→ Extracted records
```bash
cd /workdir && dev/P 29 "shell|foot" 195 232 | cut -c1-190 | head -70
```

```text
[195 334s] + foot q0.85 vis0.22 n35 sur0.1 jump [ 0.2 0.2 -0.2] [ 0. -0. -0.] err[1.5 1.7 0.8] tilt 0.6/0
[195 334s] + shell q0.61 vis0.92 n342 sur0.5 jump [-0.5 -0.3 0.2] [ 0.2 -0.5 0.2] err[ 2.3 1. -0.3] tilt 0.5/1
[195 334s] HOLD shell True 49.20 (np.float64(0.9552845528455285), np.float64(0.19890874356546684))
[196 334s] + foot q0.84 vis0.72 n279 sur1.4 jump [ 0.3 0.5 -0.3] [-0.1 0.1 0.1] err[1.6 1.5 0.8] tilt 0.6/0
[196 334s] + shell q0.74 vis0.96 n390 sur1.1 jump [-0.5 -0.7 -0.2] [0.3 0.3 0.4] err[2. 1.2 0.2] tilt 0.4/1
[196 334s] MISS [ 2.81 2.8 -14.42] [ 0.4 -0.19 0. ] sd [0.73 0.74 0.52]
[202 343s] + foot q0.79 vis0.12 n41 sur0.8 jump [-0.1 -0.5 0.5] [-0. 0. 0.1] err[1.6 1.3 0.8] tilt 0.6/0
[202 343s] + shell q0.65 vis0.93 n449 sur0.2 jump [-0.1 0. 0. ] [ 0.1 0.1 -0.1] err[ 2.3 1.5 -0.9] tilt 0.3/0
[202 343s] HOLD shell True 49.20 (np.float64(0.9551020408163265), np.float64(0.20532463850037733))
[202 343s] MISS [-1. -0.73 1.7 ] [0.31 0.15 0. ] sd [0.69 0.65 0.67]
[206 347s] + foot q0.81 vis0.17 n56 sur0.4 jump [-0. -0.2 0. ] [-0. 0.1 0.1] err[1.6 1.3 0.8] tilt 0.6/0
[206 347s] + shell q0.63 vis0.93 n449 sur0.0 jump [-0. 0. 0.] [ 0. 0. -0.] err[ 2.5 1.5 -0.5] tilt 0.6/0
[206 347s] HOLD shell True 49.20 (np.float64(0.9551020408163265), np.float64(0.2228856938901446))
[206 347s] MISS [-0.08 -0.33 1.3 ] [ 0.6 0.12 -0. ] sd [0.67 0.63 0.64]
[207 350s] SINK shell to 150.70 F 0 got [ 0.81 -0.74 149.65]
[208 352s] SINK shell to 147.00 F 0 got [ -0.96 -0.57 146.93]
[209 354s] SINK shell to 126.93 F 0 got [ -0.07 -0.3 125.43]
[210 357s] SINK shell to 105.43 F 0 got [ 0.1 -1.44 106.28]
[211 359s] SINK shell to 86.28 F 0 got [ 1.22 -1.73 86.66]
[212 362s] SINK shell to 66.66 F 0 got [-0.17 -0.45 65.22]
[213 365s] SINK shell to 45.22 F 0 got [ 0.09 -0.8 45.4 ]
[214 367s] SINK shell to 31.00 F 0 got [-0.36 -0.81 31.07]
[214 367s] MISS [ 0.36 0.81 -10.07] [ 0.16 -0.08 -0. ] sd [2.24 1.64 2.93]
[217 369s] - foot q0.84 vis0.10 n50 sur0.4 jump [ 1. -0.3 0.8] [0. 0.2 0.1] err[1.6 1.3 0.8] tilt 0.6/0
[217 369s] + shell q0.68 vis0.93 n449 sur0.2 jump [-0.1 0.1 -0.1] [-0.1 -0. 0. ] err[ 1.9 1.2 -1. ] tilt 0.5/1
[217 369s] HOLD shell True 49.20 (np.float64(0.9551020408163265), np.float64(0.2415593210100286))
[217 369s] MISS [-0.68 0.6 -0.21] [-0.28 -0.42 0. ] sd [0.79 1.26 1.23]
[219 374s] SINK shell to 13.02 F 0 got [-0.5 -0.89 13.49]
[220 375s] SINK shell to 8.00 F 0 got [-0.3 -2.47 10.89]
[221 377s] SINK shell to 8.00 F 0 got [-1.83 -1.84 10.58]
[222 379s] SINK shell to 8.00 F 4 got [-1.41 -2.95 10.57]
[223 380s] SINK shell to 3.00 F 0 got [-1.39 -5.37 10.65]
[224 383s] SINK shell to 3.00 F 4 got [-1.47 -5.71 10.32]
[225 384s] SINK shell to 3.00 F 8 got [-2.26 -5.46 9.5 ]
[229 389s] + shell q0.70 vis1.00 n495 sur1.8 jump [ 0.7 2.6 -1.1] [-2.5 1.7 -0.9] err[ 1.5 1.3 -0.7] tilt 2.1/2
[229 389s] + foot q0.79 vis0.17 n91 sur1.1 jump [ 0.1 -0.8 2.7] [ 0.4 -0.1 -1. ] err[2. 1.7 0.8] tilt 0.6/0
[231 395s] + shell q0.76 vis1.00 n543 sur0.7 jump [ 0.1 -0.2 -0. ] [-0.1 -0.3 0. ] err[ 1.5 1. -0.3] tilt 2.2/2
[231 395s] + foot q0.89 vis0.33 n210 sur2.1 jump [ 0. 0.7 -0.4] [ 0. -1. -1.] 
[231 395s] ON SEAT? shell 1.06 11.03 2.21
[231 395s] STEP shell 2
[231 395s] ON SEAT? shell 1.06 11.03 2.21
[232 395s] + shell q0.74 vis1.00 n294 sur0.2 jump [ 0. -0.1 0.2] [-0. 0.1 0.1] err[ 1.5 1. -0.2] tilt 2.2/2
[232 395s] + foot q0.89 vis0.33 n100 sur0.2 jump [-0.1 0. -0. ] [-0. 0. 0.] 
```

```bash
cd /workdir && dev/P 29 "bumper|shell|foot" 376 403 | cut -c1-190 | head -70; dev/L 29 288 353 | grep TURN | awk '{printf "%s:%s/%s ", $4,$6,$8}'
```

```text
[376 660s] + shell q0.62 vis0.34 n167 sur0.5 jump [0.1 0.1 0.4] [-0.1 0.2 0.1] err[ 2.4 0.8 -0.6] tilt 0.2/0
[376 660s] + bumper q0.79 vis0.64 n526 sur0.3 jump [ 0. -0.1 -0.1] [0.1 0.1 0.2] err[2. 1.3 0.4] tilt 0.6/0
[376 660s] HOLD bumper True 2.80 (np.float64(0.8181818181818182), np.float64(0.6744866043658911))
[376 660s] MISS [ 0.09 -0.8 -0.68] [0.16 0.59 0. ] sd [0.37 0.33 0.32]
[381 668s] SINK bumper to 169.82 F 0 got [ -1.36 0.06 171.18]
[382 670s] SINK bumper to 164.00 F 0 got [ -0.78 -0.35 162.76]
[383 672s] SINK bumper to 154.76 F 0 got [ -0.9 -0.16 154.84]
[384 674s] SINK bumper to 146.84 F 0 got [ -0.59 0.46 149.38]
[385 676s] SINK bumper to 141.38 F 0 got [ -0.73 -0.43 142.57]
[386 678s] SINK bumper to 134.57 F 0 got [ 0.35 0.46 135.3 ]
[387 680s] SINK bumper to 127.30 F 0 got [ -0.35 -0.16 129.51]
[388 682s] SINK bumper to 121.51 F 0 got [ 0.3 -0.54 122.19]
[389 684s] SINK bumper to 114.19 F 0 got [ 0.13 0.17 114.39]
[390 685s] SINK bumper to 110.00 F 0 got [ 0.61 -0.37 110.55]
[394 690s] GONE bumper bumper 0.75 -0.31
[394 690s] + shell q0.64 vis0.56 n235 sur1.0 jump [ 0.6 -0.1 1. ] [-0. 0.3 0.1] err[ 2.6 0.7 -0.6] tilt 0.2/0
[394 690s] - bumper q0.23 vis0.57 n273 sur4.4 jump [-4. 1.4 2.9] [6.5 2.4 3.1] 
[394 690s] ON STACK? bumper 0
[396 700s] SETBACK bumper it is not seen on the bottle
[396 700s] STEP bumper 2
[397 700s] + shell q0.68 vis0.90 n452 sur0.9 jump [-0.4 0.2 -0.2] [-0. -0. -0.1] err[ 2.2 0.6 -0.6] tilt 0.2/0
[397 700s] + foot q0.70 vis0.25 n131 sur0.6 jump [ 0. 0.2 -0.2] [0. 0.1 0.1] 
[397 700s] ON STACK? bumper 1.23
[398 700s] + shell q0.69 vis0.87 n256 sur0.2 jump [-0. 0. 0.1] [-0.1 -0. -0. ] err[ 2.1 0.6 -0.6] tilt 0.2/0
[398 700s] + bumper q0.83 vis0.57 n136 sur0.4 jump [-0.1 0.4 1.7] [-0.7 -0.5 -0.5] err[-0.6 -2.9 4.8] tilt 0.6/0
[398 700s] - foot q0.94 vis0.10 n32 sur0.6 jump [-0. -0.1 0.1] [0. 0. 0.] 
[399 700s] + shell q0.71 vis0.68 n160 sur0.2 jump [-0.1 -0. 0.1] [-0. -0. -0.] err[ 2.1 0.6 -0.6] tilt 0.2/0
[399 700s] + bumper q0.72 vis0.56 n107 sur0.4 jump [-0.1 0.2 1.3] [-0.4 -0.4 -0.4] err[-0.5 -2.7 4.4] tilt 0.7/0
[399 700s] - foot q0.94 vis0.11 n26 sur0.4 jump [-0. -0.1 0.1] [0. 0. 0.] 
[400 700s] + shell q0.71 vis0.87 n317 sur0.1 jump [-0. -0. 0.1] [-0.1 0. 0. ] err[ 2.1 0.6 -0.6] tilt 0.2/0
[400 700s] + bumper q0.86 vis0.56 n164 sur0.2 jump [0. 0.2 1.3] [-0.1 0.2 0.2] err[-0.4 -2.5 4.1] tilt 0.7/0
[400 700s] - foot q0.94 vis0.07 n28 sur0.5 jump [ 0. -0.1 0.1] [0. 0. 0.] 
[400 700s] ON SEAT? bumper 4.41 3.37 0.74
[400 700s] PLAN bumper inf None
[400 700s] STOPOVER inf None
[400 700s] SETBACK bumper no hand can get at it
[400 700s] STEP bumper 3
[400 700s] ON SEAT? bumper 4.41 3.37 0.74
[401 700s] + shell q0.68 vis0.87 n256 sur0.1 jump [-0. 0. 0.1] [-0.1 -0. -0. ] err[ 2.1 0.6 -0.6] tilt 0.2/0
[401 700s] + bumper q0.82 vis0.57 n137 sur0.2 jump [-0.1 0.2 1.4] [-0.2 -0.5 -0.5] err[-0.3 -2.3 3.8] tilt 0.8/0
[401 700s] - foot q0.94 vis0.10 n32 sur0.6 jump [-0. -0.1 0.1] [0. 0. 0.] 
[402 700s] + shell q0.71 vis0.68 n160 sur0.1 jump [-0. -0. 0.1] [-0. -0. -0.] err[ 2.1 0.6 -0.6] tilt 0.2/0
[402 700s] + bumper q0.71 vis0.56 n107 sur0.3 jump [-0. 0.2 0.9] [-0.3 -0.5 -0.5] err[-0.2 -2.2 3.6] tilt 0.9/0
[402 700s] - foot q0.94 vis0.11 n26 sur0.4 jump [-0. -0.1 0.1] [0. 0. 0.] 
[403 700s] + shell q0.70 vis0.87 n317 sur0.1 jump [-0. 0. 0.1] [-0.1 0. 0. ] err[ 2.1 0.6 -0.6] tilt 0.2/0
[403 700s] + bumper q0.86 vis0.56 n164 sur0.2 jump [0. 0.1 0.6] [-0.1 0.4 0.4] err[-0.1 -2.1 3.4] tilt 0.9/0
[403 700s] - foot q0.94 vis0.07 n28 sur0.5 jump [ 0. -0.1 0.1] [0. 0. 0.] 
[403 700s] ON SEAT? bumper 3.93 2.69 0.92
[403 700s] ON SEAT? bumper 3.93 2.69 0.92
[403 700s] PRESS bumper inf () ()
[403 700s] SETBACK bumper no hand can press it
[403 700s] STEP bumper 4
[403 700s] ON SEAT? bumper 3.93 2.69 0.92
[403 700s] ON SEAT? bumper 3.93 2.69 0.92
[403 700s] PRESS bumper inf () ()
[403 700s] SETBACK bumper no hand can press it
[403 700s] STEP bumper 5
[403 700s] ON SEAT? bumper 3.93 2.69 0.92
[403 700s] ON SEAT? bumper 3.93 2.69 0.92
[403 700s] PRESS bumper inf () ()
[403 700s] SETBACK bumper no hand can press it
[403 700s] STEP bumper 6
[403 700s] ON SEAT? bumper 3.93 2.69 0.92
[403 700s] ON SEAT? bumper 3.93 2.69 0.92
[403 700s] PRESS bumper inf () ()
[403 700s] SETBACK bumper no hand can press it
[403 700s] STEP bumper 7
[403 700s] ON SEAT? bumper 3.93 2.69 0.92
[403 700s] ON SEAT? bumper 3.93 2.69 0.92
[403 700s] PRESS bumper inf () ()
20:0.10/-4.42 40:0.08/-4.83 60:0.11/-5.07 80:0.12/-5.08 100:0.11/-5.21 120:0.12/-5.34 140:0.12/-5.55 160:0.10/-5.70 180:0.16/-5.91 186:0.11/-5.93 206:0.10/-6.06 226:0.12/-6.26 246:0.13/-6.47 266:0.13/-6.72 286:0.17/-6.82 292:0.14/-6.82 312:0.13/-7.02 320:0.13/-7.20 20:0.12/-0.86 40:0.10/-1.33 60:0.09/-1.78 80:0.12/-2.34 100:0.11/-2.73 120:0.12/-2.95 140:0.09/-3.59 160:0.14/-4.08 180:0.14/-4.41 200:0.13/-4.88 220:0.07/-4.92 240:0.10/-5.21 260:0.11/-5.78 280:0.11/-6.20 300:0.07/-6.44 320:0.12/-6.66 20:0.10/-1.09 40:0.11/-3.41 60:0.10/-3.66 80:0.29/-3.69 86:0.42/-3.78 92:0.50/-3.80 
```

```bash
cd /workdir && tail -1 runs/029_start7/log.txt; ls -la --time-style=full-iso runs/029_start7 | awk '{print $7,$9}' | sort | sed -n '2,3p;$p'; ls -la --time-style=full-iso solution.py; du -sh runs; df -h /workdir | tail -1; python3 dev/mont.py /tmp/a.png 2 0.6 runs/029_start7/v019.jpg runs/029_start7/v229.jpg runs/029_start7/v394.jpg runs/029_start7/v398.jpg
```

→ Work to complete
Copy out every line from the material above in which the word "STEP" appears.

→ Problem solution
[231 395s] STEP shell 2
[396 700s] STEP bumper 2
[400 700s] STEP bumper 3
[403 700s] STEP bumper 4
[403 700s] STEP bumper 5
[403 700s] STEP bumper 6
[403 700s] STEP bumper 7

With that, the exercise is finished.